On the position of the 18- member pro- LGBTQI+ Advocacy Group, he described their stand as wrong, arguing that “There does not seem to be an end in sight regarding the activities of the LGBTQI+ community.”
“In effect, LGBTQI+ is just a part of a larger amalgam of perverse sexual orientations which as of today stands at LGBTQQIP2SAA+, meaning lesbian, gay, bisexual, transgender, questioning, queer, intersex, pansexual, two-spirit (2S) androgynous and asexual,” he argued.

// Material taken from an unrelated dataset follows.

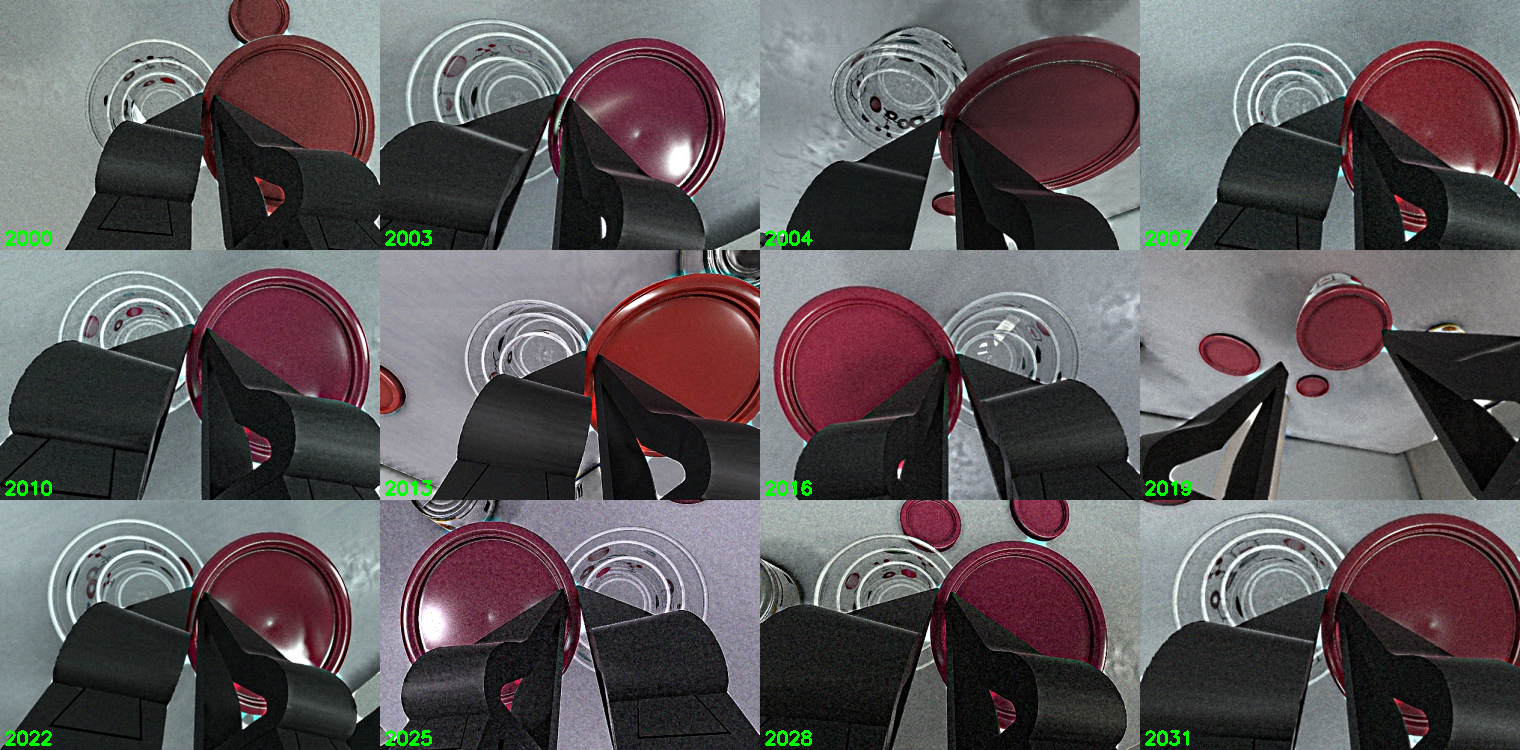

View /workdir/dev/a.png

Fr. Abbey-Quaye, who was a former Assistant Secretary General of the National Catholic Secretariat in Accra averred “The + (plus) in the abbreviation is an indicator that the promoters of the LGBTQI+ sexuality intend to add more deviant sex lifestyles and there is no end in sight in the foreseeable future.”
He, therefore, believed that an unending amalgamation of deviant sexual behaviours is an absurdity and can never be a right.
However, he noted in the 14-page opinion piece that he does not subscribe to any threats, verbal attacks and or physical assaults on anybody, not least the members of the LGBTQI+ community in Ghana or the members of the Pro-LGBTQI+ Coalition neither do I ascribe to the subtle attempts being made by some Western countries and development partners to influence our lawmakers and those who support the bill to back down, through for example, visa denials.